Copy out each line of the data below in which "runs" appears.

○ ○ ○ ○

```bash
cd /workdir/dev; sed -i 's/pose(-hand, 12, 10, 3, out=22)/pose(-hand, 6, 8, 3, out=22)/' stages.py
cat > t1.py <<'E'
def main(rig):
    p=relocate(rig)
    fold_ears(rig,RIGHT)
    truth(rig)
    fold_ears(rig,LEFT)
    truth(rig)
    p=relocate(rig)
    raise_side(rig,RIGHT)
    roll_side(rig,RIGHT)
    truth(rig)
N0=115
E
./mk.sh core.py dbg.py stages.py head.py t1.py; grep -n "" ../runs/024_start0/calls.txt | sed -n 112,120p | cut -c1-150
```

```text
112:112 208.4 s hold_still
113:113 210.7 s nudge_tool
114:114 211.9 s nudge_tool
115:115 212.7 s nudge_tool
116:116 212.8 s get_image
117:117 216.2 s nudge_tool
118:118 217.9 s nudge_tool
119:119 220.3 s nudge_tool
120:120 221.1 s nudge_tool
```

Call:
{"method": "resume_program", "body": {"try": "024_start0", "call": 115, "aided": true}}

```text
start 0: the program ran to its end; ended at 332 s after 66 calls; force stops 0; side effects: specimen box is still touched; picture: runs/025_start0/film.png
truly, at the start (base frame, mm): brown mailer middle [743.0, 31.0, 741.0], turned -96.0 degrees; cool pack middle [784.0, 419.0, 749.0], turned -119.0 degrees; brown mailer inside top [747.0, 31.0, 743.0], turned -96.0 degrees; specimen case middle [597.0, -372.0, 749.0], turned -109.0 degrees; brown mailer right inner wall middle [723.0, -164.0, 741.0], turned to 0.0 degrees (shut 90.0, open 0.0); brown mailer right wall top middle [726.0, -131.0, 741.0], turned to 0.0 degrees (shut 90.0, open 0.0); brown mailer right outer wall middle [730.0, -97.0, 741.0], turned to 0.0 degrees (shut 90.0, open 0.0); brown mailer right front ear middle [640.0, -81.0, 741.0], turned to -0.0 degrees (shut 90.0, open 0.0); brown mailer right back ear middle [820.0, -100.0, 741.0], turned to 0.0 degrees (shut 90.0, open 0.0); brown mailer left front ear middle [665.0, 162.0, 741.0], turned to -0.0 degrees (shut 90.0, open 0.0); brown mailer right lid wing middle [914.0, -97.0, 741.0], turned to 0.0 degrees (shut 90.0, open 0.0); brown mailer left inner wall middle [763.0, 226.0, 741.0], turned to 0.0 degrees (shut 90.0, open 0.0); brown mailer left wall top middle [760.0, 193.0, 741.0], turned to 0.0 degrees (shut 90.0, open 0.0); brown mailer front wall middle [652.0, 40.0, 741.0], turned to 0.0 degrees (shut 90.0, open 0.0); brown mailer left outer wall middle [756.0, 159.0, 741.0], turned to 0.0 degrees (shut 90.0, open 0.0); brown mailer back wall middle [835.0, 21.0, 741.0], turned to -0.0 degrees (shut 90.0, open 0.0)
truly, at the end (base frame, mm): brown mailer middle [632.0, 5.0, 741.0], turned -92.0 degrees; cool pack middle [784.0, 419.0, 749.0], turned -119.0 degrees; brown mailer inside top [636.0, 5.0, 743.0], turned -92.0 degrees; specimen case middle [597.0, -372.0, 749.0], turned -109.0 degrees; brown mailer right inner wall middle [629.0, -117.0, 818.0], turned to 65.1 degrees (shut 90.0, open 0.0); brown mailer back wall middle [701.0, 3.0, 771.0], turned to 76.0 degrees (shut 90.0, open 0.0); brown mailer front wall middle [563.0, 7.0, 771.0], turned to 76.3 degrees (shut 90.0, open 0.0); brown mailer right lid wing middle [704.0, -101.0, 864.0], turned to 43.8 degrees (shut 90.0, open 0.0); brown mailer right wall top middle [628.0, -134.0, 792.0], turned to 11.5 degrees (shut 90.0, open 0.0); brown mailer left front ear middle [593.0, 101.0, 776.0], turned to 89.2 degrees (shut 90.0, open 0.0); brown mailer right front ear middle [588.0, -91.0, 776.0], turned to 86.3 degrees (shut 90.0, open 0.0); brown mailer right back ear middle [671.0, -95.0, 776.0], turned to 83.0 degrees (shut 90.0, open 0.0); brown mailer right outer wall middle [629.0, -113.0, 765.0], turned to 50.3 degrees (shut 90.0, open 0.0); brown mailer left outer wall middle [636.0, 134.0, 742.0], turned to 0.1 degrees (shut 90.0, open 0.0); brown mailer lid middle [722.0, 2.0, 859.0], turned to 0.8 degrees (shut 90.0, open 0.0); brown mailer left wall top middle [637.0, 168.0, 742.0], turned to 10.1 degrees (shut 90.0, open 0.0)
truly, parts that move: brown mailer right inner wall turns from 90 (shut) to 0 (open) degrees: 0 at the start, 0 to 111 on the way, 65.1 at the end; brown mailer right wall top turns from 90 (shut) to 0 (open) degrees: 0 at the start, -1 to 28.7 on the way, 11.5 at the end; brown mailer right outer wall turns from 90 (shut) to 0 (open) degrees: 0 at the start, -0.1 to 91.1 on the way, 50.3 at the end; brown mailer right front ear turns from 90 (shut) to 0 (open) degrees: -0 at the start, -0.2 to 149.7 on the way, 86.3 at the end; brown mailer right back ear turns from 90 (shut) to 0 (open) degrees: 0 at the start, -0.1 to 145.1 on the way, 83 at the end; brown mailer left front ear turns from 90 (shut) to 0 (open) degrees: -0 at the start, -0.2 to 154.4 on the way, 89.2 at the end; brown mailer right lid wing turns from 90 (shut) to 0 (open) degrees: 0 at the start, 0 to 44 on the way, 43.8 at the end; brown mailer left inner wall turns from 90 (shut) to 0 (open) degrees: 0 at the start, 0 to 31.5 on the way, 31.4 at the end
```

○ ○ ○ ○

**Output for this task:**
./mk.sh core.py dbg.py stages.py head.py t1.py; grep -n "" ../runs/024_start0/calls.txt | sed -n 112,120p | cut -c1-150
start 0: the program ran to its end; ended at 332 s after 66 calls; force stops 0; side effects: specimen box is still touched; picture: runs/025_start0/film.png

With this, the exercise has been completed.